An example of their potential usefulness: the Warsaw Pact presently enjoys a marked superiority in tanks. Rather than trying to match the Ruskies tank for tank, we should be more innovative. Not even the most advanced Soviet tank, the T-80, could get through an area thoroughly undermined with gopher tunnels dug by RATS (Rodent Anti-Tank Squadrons).

For another obvious class of recruits, take a look at the various vicious species of ants. Careful negotiations with the appropriate power-brokers in royal ant courts will yield HIACAs (Hordes of Insect Anti-Commissary Agents. The little red merchants of spoliation, dropped over Soviet supply depots from tiny drone planes, could chomp their way toward a Warsaw Pact surrender.

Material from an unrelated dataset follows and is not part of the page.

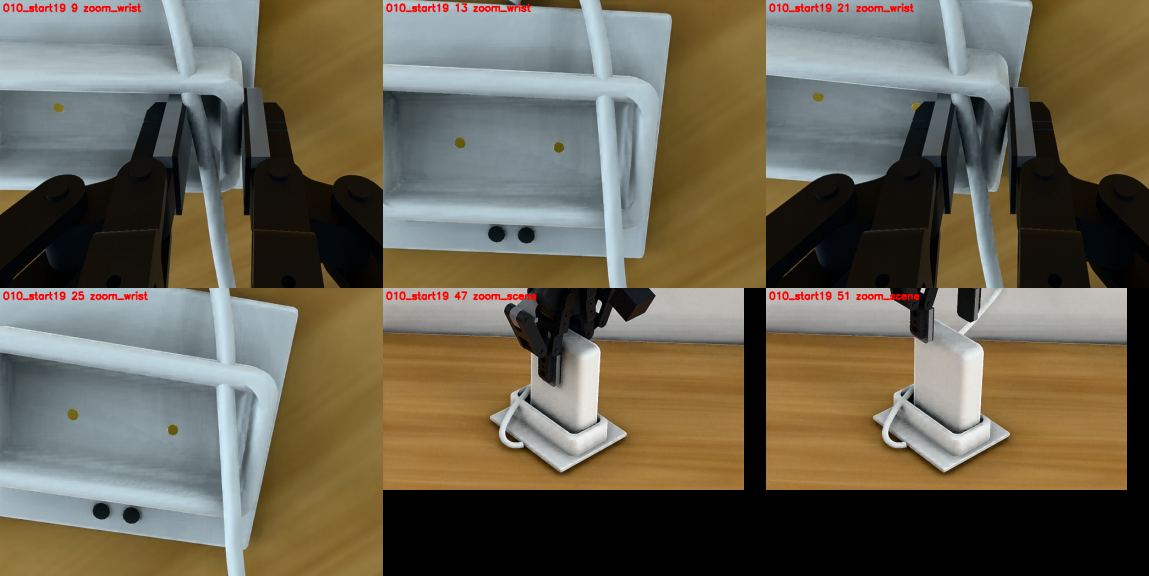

The advantages of employing nature's weapons (and this list is not by any means complete) are almost utopian: low fuel costs, low maintenance expenses and best of all--self-propagation. And let us not forget that design changes and improvements will likely result within just a few short generations. Goodbye to cost overruns, gold-plating and spare parts scandals. Hello to smaller military budgets and employment for every biology and zoology major in the country.

The ultimate decision remains with our leaders. If they take my advice, NATO emissaries will start fanning out across the national parks and forests of the world's industrialized democracies, armed with pamphlets and placards that declare, "THE FREE WORLD NEEDS YOU!"

But we'd better act fast. I hear that the Soviets are building a special zoo somewhere out in the steppe.